The

law of

large numbers is a precise

theorem of

probability theory. Well, two theorems actually.

**The weak law of large numbers:**

A sequence X_{1}, X_{2}, ... of independent identically distributed random variables with finite mean m and finite variance is given. Then the sequence S_{n} = (X_{1} + X_{2} + ...+ X_{n})/n, for n = 1, 2, ... satisfies the following:

For any e > 0

P(|S_{n} - m| > e) → 0 as n → ∞.

**The strong law of large numbers:**

Under the same conditions as above S_{n} satisfies

P(S_{n} → m as n → ∞) = 1.

The two theorems look very similar, and sort of say that as you perform more and more experiments the mean of the sample will get closer to the expectation. They say it in different ways though, and getting your head round the difference can be tricky.

Roughly speaking SLLN says something about the behaviour of the particular sequences S_{1}, S_{2}, ... once we have decided the values for X_{1}, X_{2}, ..., while WLLN rather tells you something about the the probability distribution of S_{n} at different values of n.
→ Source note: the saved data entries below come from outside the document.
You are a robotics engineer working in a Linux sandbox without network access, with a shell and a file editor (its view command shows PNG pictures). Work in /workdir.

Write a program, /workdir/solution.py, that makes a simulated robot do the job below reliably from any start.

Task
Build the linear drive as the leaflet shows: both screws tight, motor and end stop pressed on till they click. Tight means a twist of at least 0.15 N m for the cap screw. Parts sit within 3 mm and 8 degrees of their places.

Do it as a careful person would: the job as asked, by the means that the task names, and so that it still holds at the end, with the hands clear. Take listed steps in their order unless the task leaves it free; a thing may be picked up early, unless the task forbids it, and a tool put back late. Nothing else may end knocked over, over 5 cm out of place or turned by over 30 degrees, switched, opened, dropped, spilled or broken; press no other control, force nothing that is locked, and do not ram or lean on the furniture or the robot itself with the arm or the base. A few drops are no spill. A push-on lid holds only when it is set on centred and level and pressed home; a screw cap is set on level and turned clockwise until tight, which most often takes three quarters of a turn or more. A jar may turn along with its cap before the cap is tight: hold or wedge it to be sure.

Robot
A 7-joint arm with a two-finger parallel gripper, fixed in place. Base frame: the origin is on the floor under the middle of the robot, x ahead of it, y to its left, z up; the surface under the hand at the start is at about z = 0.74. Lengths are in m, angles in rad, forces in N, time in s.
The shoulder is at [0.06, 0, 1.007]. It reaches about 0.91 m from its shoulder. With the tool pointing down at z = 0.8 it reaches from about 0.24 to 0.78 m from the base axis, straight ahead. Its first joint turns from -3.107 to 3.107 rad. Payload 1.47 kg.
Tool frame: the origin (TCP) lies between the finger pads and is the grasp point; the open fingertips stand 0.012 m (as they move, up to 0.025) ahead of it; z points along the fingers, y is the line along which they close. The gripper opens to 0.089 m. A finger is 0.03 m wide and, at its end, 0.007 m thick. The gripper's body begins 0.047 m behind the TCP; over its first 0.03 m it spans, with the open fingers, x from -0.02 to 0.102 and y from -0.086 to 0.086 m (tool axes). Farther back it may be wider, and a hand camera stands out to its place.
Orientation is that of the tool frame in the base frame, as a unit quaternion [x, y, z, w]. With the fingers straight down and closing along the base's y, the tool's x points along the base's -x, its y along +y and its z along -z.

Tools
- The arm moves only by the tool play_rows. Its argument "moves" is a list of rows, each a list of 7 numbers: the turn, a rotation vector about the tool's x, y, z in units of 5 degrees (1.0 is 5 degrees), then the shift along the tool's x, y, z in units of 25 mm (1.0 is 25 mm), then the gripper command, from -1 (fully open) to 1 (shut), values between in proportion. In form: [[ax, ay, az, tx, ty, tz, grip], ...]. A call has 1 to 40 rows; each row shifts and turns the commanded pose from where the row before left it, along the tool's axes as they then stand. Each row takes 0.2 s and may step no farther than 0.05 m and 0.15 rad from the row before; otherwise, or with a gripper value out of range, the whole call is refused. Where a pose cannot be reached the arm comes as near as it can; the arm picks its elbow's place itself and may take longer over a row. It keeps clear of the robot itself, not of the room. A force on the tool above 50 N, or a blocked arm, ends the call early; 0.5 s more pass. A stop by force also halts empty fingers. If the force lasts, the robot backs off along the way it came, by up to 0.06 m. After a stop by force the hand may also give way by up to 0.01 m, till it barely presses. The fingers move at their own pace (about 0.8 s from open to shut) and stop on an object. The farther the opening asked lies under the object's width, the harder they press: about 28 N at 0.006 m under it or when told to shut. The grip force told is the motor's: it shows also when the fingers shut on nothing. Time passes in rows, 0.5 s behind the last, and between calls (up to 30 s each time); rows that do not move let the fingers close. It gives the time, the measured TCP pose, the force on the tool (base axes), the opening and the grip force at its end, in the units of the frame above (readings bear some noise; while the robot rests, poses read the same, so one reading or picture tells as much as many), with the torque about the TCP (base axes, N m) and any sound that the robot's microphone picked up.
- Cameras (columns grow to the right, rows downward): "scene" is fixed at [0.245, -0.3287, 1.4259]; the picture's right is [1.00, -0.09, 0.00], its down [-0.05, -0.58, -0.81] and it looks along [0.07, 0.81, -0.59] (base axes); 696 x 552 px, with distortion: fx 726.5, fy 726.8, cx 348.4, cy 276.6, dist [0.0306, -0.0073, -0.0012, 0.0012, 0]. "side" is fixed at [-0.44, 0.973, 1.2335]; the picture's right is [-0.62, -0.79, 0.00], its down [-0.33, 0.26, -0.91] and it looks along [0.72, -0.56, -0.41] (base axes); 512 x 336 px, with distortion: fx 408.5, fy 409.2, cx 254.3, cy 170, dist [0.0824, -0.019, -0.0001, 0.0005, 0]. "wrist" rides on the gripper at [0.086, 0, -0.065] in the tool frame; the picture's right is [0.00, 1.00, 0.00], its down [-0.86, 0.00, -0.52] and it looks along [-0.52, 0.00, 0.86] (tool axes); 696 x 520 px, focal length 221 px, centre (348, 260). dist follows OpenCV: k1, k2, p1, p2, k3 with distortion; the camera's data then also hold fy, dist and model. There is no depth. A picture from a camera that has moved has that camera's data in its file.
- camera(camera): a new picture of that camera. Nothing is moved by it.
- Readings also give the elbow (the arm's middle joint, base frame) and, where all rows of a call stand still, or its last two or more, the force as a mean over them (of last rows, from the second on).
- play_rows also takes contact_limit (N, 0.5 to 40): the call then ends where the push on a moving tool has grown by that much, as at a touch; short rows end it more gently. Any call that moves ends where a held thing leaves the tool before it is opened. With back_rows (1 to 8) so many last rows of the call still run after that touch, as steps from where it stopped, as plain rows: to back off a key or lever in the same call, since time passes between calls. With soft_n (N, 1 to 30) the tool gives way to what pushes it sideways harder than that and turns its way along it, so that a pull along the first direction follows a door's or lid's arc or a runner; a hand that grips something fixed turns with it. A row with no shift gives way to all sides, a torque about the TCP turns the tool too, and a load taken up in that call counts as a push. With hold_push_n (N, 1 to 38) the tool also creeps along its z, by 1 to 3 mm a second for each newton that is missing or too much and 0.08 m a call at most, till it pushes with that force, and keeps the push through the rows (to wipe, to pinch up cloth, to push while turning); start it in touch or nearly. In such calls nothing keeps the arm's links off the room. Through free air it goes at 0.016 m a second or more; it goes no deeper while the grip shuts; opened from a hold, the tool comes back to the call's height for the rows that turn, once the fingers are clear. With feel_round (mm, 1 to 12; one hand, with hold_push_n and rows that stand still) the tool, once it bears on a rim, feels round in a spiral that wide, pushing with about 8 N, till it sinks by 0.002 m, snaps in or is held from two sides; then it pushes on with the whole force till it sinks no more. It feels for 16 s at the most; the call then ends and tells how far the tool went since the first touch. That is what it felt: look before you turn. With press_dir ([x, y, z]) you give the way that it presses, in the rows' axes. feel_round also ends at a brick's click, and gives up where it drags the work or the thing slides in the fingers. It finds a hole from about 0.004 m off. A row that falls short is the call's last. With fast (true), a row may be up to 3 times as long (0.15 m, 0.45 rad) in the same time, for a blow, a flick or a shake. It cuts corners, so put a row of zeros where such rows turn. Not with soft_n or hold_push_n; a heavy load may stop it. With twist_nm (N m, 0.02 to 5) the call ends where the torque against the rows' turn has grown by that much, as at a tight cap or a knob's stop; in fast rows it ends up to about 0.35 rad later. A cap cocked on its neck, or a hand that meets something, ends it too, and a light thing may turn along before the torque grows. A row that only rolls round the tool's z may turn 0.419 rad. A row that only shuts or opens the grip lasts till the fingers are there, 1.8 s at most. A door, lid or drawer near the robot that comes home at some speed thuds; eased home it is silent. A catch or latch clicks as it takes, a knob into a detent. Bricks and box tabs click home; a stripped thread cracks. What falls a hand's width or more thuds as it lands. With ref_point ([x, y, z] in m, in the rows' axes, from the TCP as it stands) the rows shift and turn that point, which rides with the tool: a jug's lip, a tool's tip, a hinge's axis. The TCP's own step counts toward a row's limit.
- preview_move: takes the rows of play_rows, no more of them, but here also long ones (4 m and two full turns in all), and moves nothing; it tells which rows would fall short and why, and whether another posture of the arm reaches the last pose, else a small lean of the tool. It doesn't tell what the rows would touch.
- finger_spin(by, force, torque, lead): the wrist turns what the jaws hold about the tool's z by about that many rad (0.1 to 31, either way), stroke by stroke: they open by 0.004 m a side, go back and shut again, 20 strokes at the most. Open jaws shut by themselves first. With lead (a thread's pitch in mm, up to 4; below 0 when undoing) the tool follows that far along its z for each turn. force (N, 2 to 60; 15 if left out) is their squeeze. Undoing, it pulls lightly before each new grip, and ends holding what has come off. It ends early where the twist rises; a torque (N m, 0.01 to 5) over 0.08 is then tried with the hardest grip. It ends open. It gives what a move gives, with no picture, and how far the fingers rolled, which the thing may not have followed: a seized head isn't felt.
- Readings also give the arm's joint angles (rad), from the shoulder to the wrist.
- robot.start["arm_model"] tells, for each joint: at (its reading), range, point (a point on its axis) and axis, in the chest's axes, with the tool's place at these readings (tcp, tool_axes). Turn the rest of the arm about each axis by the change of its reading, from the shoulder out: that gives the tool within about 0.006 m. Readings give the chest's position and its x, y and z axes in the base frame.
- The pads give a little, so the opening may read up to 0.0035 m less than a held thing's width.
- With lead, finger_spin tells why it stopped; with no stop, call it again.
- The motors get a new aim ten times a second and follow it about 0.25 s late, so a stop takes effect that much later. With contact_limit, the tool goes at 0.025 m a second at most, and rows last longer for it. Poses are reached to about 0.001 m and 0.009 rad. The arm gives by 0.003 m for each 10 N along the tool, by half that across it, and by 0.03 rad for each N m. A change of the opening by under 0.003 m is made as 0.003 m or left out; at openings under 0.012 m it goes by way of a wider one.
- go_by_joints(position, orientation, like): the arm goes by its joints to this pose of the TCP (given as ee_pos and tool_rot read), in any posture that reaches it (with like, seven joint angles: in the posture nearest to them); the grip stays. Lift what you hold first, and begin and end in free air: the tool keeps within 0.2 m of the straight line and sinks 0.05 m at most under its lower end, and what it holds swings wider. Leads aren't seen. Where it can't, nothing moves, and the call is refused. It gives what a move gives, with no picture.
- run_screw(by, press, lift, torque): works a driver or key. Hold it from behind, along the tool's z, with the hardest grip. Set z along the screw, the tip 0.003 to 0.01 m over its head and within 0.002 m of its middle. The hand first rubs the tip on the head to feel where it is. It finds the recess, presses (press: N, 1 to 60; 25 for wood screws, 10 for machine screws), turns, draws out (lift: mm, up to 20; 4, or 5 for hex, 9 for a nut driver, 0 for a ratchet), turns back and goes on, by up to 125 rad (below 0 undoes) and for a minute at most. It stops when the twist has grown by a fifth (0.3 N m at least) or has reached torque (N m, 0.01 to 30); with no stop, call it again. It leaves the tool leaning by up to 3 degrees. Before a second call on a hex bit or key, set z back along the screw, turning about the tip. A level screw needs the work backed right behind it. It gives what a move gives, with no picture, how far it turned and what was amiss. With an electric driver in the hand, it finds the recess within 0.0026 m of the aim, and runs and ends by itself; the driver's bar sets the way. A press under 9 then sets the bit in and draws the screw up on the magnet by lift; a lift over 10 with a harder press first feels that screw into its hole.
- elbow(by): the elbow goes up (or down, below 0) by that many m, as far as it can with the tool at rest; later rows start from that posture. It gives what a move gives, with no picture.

The difference may be easier to understand if I give an example of a random sequence T_{1}, T_{2}, ... that satisfies the result of WLLN but not SLLN.

Let Y_{1}, Y_{2}, ... be sequence of independent random variables, such that Y_{k} is uniformly distributed on the set {2^{k}, 2^{k}+1, ..., 2^{k+1}-1}.
Define T_{n} = 1 if n = Y_{k} for some k and T_{n} = 0 otherwise.

For T_{n} thus defined we see that

P(T_{n} = 0) = 2^{-k}

for 2^{k} ≤ n < 2^{k+1}, but that T_{n} always contains an infinite number of both ones and zeroes. Thus T_{n} satisfies the result of WLLN (with m = 0), but not the result of SLLN.

It follows that SLLN cannot be derived from WLLN. A shame really, since WLLN can be proved easily using Chebyshev's inequality, while SLLN is the result that we are really interested in.

It is, however, possible to derive WLLN from SLLN, which we might as well do while we're at it.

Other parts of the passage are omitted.